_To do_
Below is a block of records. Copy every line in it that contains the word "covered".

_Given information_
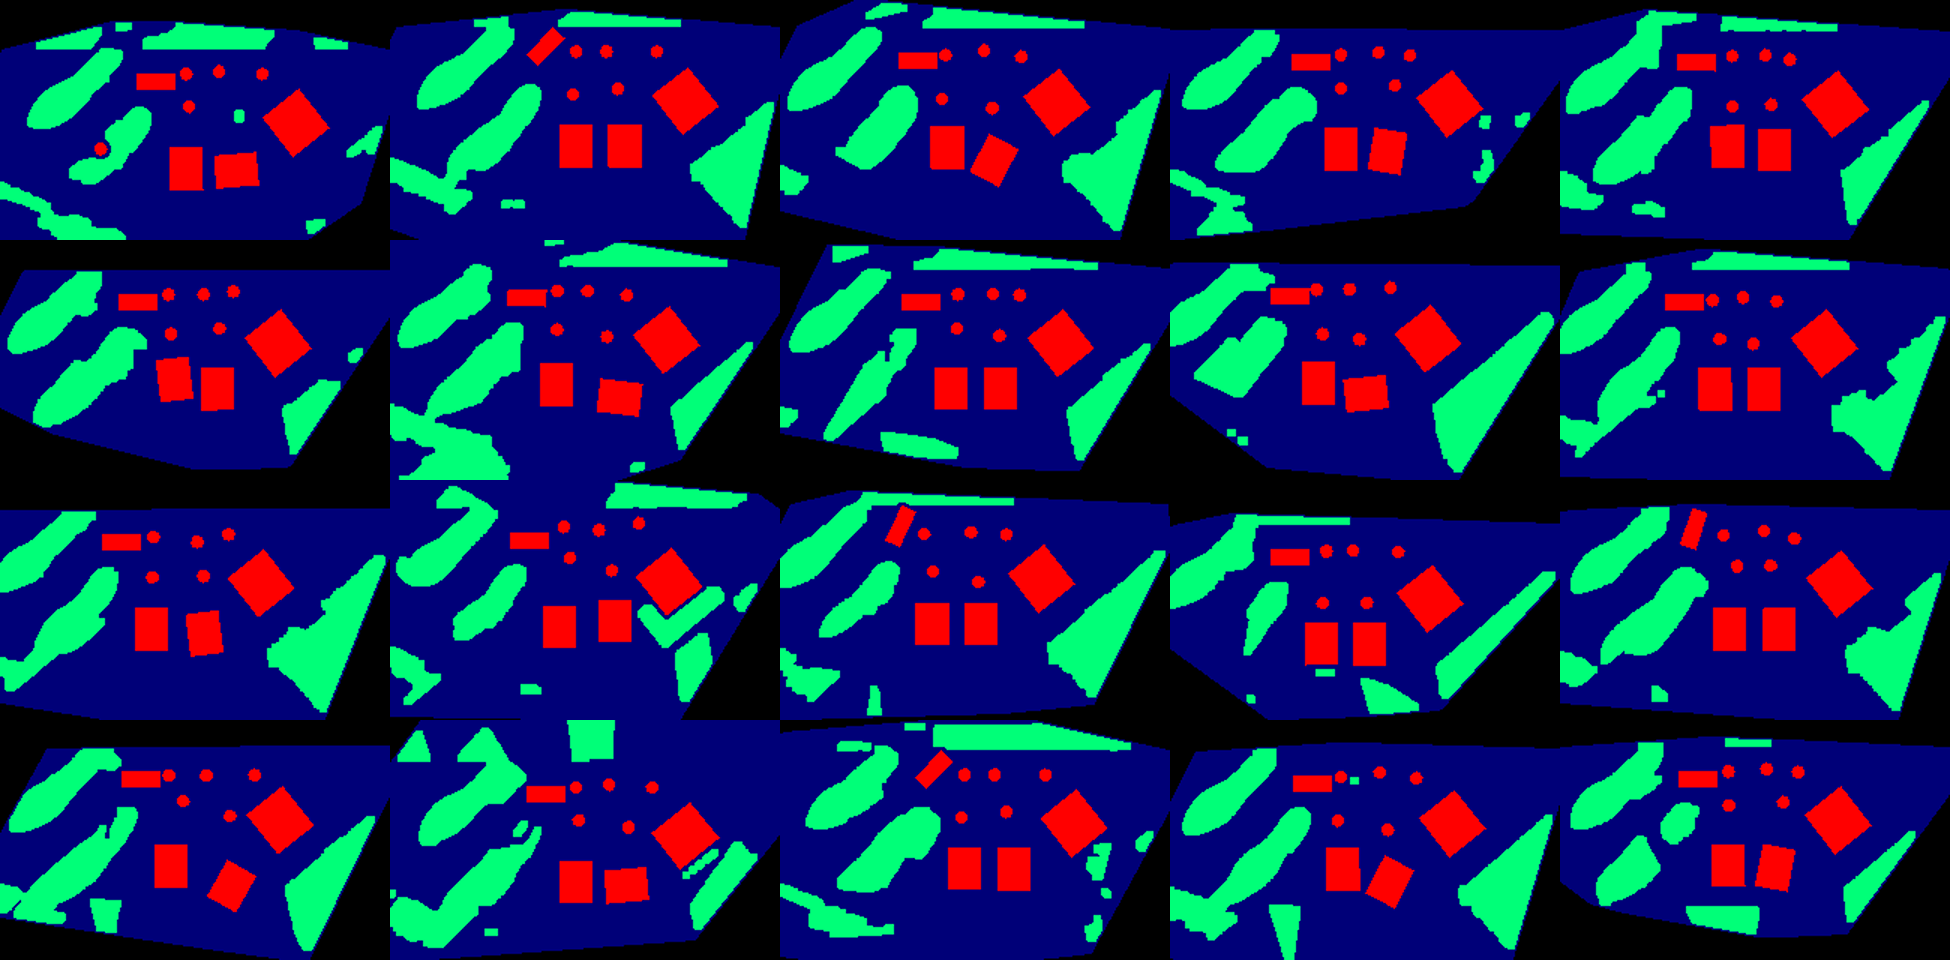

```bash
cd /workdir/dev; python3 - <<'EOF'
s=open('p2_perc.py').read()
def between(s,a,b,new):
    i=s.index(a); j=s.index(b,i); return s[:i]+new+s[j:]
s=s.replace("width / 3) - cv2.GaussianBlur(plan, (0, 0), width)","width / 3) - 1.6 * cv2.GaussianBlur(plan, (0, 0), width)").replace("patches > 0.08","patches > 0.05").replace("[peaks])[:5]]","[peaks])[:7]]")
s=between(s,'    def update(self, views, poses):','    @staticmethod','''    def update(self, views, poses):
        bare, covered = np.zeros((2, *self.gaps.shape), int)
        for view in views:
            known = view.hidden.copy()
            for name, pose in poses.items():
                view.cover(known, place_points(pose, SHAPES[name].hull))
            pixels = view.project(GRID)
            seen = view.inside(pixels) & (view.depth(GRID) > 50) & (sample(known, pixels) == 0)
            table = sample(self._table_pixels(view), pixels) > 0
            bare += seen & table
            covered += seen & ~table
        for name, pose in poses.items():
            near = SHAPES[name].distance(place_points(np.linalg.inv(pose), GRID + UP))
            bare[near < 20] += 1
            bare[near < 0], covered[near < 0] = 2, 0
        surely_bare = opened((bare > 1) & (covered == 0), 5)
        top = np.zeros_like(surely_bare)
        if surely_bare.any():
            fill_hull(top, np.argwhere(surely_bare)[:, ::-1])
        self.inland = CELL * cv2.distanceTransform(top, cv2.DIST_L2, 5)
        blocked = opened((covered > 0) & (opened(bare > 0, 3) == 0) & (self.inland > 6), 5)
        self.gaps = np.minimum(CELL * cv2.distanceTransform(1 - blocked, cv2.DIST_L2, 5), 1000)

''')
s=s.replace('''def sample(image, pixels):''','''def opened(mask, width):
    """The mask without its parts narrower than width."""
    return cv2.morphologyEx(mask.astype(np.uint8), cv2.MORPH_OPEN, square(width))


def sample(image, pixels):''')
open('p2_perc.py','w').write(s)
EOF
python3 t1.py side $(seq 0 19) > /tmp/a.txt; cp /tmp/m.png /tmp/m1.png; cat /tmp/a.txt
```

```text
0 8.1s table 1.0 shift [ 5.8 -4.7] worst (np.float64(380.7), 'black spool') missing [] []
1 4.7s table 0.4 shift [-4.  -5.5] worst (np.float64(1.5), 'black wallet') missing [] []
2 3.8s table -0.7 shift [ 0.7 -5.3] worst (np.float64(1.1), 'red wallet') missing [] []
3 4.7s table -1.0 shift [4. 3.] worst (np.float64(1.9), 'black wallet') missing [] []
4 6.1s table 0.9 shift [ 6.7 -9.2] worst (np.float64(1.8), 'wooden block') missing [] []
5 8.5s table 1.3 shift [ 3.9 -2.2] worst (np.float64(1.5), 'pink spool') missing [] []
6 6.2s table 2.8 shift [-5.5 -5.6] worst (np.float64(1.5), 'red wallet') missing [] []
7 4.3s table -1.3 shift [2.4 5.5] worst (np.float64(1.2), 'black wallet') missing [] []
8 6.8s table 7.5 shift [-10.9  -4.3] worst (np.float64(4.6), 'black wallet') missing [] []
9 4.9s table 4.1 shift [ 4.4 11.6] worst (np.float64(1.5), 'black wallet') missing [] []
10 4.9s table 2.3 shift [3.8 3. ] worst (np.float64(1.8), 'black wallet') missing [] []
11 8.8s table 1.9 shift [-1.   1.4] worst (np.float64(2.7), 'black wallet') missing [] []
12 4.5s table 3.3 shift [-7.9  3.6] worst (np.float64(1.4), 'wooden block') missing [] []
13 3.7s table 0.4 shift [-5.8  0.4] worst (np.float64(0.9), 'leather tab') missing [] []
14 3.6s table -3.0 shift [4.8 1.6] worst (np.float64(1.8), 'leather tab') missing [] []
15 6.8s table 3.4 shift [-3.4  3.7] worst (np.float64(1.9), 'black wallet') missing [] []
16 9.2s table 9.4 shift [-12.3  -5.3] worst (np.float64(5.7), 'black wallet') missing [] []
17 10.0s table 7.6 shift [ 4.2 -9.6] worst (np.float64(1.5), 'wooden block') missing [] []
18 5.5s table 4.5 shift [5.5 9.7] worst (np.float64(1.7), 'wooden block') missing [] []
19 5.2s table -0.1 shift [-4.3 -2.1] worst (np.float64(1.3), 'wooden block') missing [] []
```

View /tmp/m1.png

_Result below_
        bare, covered = np.zeros((2, *self.gaps.shape), int)
            covered += seen & ~table
            bare[near < 0], covered[near < 0] = 2, 0
        surely_bare = opened((bare > 1) & (covered == 0), 5)
        blocked = opened((covered > 0) & (opened(bare > 0, 3) == 0) & (self.inland > 6), 5)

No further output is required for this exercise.